In his introduction of Cooper, N.C. Rep. Larry Bell credited the attorney general’s accomplishments over the years. Among them, he said, Cooper has helped increase DNA testing of crime scene evidence, started a computer forensics unit to hunt child predators and launched a site to track such offenders. In order to tackle the issue of meth labs in recent years, Bell noted, Cooper made it tougher for criminals to get the drug’s key ingredient and helped make punishment more stringent for meth makers.

Born and raised in Nash County, Cooper attended public schools and worked summers on the farm. His mother worked as a school teacher and his father farmed and practiced law in Nashville, the county seat.

A graduate of UNC-Chapel Hill, where he was a Morehead Scholar, Cooper went back home after finishing law school and ultimately got into politics. Since that time, he has won every election into which he has thrown his hat, including prior stints with the N.C. Senate and House. In the most recent in 2012, he was elected to his fourth term as Attorney General with no opposition — a feat not accomplished in more than 70 years.

Cooper and wife Kristin have three grown children, Hilary, Natalie and Claire.
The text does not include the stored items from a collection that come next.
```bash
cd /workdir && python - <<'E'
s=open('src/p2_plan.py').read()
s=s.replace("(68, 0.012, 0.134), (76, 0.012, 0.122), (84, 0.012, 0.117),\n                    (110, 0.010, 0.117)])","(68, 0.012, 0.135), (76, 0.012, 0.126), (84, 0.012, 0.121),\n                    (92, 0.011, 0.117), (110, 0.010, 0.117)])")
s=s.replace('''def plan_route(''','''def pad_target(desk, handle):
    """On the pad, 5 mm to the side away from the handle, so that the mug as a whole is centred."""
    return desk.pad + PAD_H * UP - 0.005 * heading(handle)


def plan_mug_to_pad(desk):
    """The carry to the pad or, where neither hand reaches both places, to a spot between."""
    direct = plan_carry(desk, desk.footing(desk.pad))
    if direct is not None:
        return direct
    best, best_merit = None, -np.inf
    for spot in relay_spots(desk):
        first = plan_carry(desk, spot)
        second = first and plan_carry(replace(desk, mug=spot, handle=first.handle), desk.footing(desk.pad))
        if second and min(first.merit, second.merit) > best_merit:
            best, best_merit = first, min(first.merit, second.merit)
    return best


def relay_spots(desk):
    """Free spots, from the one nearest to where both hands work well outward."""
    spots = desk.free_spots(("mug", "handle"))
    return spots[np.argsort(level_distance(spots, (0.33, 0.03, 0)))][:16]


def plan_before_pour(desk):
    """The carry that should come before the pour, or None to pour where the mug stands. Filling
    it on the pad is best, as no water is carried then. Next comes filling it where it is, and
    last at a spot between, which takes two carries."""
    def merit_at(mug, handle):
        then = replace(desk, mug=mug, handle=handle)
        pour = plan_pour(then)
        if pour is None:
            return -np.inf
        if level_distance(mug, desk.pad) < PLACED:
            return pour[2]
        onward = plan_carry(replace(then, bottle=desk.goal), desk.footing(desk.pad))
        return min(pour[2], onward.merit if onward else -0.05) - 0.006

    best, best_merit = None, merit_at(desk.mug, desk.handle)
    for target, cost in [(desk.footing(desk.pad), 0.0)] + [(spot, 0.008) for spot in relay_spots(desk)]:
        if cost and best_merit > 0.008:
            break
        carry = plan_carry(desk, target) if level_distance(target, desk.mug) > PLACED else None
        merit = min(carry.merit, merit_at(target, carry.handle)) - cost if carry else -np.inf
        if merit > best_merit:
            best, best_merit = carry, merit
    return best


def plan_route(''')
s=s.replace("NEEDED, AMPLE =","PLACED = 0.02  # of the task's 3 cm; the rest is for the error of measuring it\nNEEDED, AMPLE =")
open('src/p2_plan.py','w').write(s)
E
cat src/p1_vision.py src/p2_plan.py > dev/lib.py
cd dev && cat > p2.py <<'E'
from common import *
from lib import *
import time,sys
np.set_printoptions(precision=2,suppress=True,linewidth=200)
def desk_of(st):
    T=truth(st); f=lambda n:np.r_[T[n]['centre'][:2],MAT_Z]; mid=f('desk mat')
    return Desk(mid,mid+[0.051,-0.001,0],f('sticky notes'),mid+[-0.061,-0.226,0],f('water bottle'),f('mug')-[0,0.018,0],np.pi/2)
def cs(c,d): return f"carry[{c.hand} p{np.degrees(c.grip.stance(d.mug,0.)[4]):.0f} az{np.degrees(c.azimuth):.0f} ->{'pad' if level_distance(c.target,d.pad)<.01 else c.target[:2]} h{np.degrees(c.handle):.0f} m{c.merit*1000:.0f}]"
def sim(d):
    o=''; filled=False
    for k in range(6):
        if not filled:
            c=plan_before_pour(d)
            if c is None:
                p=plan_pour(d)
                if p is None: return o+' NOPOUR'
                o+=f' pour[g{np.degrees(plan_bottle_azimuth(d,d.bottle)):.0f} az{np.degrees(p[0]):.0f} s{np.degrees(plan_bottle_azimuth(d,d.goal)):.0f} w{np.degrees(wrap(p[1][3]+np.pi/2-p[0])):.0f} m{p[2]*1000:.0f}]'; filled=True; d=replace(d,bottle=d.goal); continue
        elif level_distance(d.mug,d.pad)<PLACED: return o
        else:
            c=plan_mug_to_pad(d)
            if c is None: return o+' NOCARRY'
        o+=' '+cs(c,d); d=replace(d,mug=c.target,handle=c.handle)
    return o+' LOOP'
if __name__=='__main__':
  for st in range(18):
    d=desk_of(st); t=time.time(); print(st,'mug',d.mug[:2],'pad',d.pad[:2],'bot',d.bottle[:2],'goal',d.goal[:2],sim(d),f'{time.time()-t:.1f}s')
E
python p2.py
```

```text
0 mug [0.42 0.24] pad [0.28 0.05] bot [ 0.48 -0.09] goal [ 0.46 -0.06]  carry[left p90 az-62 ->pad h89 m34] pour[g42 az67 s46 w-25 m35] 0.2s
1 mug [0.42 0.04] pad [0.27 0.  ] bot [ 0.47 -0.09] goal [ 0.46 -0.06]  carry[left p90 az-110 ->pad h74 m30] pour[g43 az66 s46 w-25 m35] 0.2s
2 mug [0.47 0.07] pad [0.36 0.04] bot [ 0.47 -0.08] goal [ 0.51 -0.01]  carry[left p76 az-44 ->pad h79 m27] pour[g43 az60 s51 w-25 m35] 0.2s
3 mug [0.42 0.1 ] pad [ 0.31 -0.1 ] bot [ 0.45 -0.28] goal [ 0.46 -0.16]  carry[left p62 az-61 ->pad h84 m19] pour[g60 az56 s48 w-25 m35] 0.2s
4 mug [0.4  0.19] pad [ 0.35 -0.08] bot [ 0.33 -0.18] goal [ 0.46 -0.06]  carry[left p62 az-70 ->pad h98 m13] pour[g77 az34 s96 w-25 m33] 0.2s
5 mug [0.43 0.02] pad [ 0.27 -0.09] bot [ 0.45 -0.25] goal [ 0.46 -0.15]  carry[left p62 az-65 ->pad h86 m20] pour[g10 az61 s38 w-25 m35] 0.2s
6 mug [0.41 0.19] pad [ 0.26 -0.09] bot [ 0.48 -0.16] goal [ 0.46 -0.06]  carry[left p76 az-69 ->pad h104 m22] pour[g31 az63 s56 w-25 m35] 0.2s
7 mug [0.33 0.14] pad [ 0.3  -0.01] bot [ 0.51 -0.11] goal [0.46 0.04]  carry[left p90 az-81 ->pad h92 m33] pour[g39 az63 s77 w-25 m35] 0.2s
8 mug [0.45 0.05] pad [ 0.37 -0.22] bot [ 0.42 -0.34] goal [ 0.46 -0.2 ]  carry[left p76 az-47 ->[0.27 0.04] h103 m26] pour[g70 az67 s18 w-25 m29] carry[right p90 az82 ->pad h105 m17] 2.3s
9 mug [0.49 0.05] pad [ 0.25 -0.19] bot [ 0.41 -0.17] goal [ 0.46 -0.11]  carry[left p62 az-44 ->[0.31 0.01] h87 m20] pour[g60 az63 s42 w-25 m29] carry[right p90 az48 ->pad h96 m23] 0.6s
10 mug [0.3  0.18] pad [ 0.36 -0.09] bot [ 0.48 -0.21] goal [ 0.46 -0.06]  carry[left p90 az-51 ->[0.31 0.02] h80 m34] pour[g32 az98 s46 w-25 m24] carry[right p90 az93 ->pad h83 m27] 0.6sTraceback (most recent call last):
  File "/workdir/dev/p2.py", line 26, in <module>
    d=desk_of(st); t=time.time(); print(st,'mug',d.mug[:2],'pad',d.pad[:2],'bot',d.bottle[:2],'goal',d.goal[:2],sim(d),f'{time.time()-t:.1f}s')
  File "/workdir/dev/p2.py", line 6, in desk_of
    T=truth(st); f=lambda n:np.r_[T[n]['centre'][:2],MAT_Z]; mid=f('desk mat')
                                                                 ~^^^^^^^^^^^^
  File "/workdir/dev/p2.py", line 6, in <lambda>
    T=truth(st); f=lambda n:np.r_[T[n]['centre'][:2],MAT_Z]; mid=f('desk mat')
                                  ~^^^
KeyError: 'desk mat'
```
Along with his service as Attorney General, he has engaged in fundraising efforts for the March of Dimes, Barium Springs Home for Children and the United Way.

He said he wants to continue to work for North Carolina citizens from the governor’s office and called on his fellow Democrats to help.

“We have to move North Carolina forward,” Cooper implored, “and I’m optimistic because of the kind of state we are.”

A change is sorely needed, he and others said.

“It’s been said that our party is suffering many difficulties these days,” said Democrat county commissioner Albert Kirby, who provided a welcome from the county board. “And it’s true that for the first time in over 100 years Republicans control the state. That needs to come to an end. The problem, if there is one in the Democrat party, is that Democrats have momentarily forgotten who they are — momentarily strayed and lost their way.”

He said that the core principles are still very clearly demonstrated in Sampson and across the state. He said he was optimistic for a Democratic resurgence in North Carolina, one he felt would be ushered in by Cooper.

Bell and Kirby both referred to Cooper as “the next governor of North Carolina.”

“He is a person who cares deeply about his home state,” Bell said of the attorney general. “He has worked hard to keep people safe by fighting crime, protecting consumers and helping crime victims.”

“We are coming back as a party,” Kirby said. “The spirit of the Democrats in 2016 is awakened.”

Cooper echoed that belief.

“I believe the people of North Carolina want to support public education and want to support leaders who believe in education as a key to the future,” Cooper said, noting conversations with many unaffiliated and moderate Republicans who feel the same way. “We need to bring back common sense, we need to bring back people who can pull parties together, understand the issues and can find solutions. That’s who we are in North Carolina.”

That will necessitate strengthening the Democratic Party, and running quality candidates at all levels of government, especially at the state level.

“We need to understand that 2016 is a critical point in this state,” he concluded.

Sampson Democrat Party chairman Tomeka Blue drove that point home.

“You are our backbone,” she told those in attendance. “We cannot continue the goal of electing good Democrats without you. There is a lot of work to be done. We need your support and we need a lot of feet on the ground. That’s how we’re going to win elections.”